Speed is the ratio of the distance traveled to the travel time, that is, distance over duration. Velocity is the ratio of the change in position – the displacement – to the travel time. What I’ve called celerity should be defined analogously as the ratio of the change in temporal position – the distimement – to the distance traveled.

The dependent variable in velocity is the displacement. Similarly, the dependent variable in celerity is the distimement. The independent variable in velocity is the travel time for a single motion but for multiple motions the independent variable is the magnitude of the distimement, not the total travel time.

Similarly, the independent variable in celerity is the travel distance for a single motion but for multiple motions the independent variable is the magnitude of the displacement, not the total distance traveled. Thus the resultant of several velocities or celerities is their vector sum.

If someone travels 30 km North in 4 hr, then 40 km East in 3 hr, their displacement is 50 km Northeast at 53 degrees from the North and their distimement is 5 hr Northeast in a course 37 degrees clockwise from the North. Their velocities are 30 km/4 hr = 7.5 km/hr North and 40 km/3 hr = 13.3 km/hr East.

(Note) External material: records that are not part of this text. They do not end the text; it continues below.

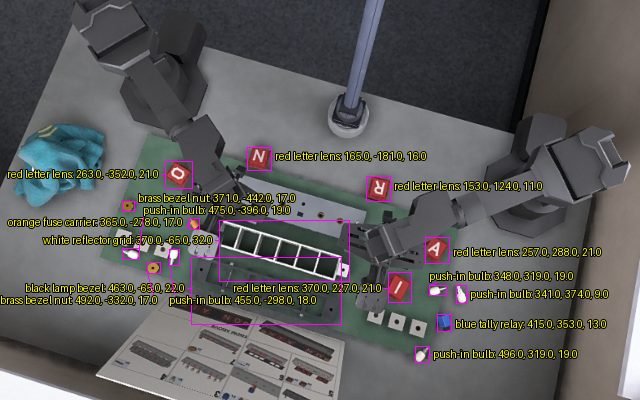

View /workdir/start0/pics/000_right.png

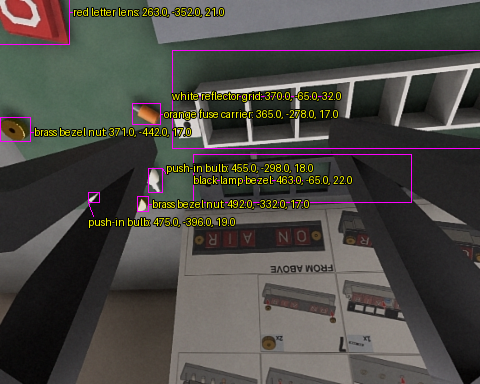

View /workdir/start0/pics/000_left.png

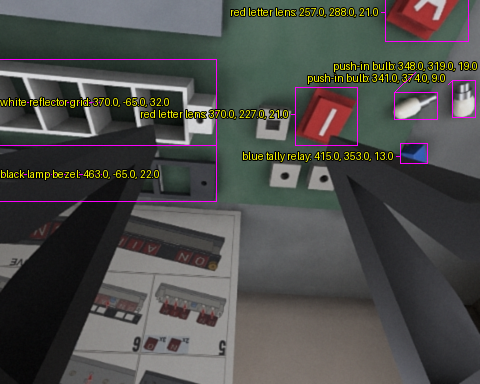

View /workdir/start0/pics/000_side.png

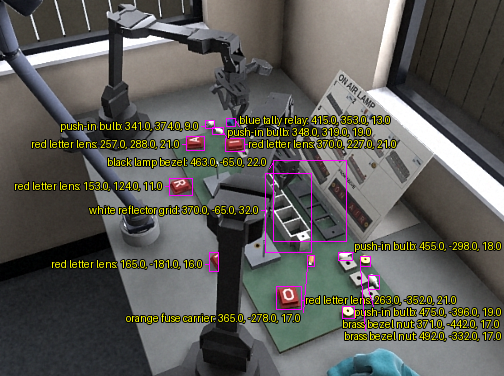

The trip took 3 + 4 = 7 hr. So is their resultant velocity 50 km/7 hr? Or is the resultant velocity the displacement divided by the magnitude of the distimement, 50 km/5 hr = 10 km/hr? It is the latter. So the distimement is really not new.

Similarly, their celerities are 4/30 = 8 min/km North and 3/40 = 4.5 min/km East. The distance traveled is 30 + 40 = 70 km. Is their resultant celerity 5 hr/70 km? No, it’s the distimement divided by the magnitude of the displacement, 5 hr/50km = 6 min/km.

One might define the *effective* velocity of a trip as the displacement divided by the total travel time. And the *effective* celerity of a trip might be defined as the distimement divided by the total travel distance. But these are different from the resultant vectors of velocity and celerity.